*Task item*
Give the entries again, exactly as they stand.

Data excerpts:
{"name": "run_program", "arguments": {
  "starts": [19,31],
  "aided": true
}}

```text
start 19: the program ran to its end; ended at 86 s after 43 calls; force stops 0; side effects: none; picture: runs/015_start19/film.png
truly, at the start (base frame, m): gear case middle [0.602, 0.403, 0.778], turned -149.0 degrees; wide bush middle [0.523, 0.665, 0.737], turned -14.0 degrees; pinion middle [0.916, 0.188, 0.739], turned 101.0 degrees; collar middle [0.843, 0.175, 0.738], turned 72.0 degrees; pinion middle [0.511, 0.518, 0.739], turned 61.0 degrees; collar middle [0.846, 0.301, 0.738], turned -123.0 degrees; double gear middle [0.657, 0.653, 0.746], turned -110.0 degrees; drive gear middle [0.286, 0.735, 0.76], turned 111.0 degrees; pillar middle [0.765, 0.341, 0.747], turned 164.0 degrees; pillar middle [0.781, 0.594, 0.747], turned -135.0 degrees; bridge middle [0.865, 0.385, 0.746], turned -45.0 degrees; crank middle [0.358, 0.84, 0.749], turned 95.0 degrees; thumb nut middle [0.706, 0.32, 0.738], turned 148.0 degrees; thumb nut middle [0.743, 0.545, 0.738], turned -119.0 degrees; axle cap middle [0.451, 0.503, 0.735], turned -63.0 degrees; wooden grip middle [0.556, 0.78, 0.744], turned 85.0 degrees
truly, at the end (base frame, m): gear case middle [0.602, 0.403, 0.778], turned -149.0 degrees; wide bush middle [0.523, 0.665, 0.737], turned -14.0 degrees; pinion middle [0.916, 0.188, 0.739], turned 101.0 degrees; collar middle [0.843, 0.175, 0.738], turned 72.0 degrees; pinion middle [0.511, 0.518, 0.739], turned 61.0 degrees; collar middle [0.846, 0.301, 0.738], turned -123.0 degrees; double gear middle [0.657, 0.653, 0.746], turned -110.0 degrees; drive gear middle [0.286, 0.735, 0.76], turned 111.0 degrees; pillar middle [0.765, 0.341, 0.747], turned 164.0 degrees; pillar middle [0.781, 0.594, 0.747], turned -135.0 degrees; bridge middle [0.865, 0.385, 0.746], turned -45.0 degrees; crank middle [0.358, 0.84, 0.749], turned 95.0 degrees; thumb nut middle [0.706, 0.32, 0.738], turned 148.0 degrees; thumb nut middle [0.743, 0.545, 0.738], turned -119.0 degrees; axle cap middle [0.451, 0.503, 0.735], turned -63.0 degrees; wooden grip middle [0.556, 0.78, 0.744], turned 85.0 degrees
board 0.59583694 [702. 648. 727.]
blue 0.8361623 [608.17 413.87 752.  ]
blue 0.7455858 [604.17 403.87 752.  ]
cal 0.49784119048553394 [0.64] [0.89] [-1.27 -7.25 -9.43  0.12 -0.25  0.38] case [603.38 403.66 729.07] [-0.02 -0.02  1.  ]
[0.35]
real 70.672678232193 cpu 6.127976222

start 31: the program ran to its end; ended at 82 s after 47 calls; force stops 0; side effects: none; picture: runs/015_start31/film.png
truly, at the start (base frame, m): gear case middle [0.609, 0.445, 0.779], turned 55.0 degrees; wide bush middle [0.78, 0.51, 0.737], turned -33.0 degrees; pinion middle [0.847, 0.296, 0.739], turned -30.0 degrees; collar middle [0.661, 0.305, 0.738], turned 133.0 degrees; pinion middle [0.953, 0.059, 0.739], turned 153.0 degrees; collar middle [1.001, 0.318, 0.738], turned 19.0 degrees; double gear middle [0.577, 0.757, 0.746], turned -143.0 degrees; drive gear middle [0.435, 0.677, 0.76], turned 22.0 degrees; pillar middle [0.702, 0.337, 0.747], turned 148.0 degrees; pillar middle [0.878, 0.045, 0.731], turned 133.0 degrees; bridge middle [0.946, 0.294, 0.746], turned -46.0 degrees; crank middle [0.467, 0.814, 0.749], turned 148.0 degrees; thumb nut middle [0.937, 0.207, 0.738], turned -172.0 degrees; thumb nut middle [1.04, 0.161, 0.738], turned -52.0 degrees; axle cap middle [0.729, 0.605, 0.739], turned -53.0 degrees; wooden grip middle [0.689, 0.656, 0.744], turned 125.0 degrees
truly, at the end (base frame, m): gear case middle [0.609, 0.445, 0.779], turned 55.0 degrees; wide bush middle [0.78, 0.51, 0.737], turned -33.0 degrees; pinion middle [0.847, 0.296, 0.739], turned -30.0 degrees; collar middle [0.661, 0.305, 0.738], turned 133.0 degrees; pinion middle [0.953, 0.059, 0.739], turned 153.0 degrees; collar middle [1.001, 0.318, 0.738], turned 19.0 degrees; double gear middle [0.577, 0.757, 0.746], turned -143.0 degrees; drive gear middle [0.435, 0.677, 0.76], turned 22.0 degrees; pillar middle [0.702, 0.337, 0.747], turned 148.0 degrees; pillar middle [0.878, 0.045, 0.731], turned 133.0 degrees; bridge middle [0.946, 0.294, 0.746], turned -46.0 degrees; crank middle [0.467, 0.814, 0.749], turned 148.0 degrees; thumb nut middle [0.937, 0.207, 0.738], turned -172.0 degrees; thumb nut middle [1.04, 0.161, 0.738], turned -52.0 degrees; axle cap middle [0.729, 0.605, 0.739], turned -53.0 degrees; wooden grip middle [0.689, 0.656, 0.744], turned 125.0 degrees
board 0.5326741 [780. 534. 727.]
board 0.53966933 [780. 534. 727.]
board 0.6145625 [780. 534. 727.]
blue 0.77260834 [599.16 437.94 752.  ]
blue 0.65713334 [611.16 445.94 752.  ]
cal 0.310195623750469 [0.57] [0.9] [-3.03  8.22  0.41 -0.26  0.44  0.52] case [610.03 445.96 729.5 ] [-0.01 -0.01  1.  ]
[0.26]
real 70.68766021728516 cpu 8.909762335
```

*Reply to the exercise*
{"name": "run_program", "arguments": {
  "starts": [19,31],
  "aided": true
}}

```text
start 19: the program ran to its end; ended at 86 s after 43 calls; force stops 0; side effects: none; picture: runs/015_start19/film.png
truly, at the start (base frame, m): gear case middle [0.602, 0.403, 0.778], turned -149.0 degrees; wide bush middle [0.523, 0.665, 0.737], turned -14.0 degrees; pinion middle [0.916, 0.188, 0.739], turned 101.0 degrees; collar middle [0.843, 0.175, 0.738], turned 72.0 degrees; pinion middle [0.511, 0.518, 0.739], turned 61.0 degrees; collar middle [0.846, 0.301, 0.738], turned -123.0 degrees; double gear middle [0.657, 0.653, 0.746], turned -110.0 degrees; drive gear middle [0.286, 0.735, 0.76], turned 111.0 degrees; pillar middle [0.765, 0.341, 0.747], turned 164.0 degrees; pillar middle [0.781, 0.594, 0.747], turned -135.0 degrees; bridge middle [0.865, 0.385, 0.746], turned -45.0 degrees; crank middle [0.358, 0.84, 0.749], turned 95.0 degrees; thumb nut middle [0.706, 0.32, 0.738], turned 148.0 degrees; thumb nut middle [0.743, 0.545, 0.738], turned -119.0 degrees; axle cap middle [0.451, 0.503, 0.735], turned -63.0 degrees; wooden grip middle [0.556, 0.78, 0.744], turned 85.0 degrees
truly, at the end (base frame, m): gear case middle [0.602, 0.403, 0.778], turned -149.0 degrees; wide bush middle [0.523, 0.665, 0.737], turned -14.0 degrees; pinion middle [0.916, 0.188, 0.739], turned 101.0 degrees; collar middle [0.843, 0.175, 0.738], turned 72.0 degrees; pinion middle [0.511, 0.518, 0.739], turned 61.0 degrees; collar middle [0.846, 0.301, 0.738], turned -123.0 degrees; double gear middle [0.657, 0.653, 0.746], turned -110.0 degrees; drive gear middle [0.286, 0.735, 0.76], turned 111.0 degrees; pillar middle [0.765, 0.341, 0.747], turned 164.0 degrees; pillar middle [0.781, 0.594, 0.747], turned -135.0 degrees; bridge middle [0.865, 0.385, 0.746], turned -45.0 degrees; crank middle [0.358, 0.84, 0.749], turned 95.0 degrees; thumb nut middle [0.706, 0.32, 0.738], turned 148.0 degrees; thumb nut middle [0.743, 0.545, 0.738], turned -119.0 degrees; axle cap middle [0.451, 0.503, 0.735], turned -63.0 degrees; wooden grip middle [0.556, 0.78, 0.744], turned 85.0 degrees
board 0.59583694 [702. 648. 727.]
blue 0.8361623 [608.17 413.87 752.  ]
blue 0.7455858 [604.17 403.87 752.  ]
cal 0.49784119048553394 [0.64] [0.89] [-1.27 -7.25 -9.43  0.12 -0.25  0.38] case [603.38 403.66 729.07] [-0.02 -0.02  1.  ]
[0.35]
real 70.672678232193 cpu 6.127976222

start 31: the program ran to its end; ended at 82 s after 47 calls; force stops 0; side effects: none; picture: runs/015_start31/film.png
truly, at the start (base frame, m): gear case middle [0.609, 0.445, 0.779], turned 55.0 degrees; wide bush middle [0.78, 0.51, 0.737], turned -33.0 degrees; pinion middle [0.847, 0.296, 0.739], turned -30.0 degrees; collar middle [0.661, 0.305, 0.738], turned 133.0 degrees; pinion middle [0.953, 0.059, 0.739], turned 153.0 degrees; collar middle [1.001, 0.318, 0.738], turned 19.0 degrees; double gear middle [0.577, 0.757, 0.746], turned -143.0 degrees; drive gear middle [0.435, 0.677, 0.76], turned 22.0 degrees; pillar middle [0.702, 0.337, 0.747], turned 148.0 degrees; pillar middle [0.878, 0.045, 0.731], turned 133.0 degrees; bridge middle [0.946, 0.294, 0.746], turned -46.0 degrees; crank middle [0.467, 0.814, 0.749], turned 148.0 degrees; thumb nut middle [0.937, 0.207, 0.738], turned -172.0 degrees; thumb nut middle [1.04, 0.161, 0.738], turned -52.0 degrees; axle cap middle [0.729, 0.605, 0.739], turned -53.0 degrees; wooden grip middle [0.689, 0.656, 0.744], turned 125.0 degrees
truly, at the end (base frame, m): gear case middle [0.609, 0.445, 0.779], turned 55.0 degrees; wide bush middle [0.78, 0.51, 0.737], turned -33.0 degrees; pinion middle [0.847, 0.296, 0.739], turned -30.0 degrees; collar middle [0.661, 0.305, 0.738], turned 133.0 degrees; pinion middle [0.953, 0.059, 0.739], turned 153.0 degrees; collar middle [1.001, 0.318, 0.738], turned 19.0 degrees; double gear middle [0.577, 0.757, 0.746], turned -143.0 degrees; drive gear middle [0.435, 0.677, 0.76], turned 22.0 degrees; pillar middle [0.702, 0.337, 0.747], turned 148.0 degrees; pillar middle [0.878, 0.045, 0.731], turned 133.0 degrees; bridge middle [0.946, 0.294, 0.746], turned -46.0 degrees; crank middle [0.467, 0.814, 0.749], turned 148.0 degrees; thumb nut middle [0.937, 0.207, 0.738], turned -172.0 degrees; thumb nut middle [1.04, 0.161, 0.738], turned -52.0 degrees; axle cap middle [0.729, 0.605, 0.739], turned -53.0 degrees; wooden grip middle [0.689, 0.656, 0.744], turned 125.0 degrees
board 0.5326741 [780. 534. 727.]
board 0.53966933 [780. 534. 727.]
board 0.6145625 [780. 534. 727.]
blue 0.77260834 [599.16 437.94 752.  ]
blue 0.65713334 [611.16 445.94 752.  ]
cal 0.310195623750469 [0.57] [0.9] [-3.03  8.22  0.41 -0.26  0.44  0.52] case [610.03 445.96 729.5 ] [-0.01 -0.01  1.  ]
[0.26]
real 70.68766021728516 cpu 8.909762335
```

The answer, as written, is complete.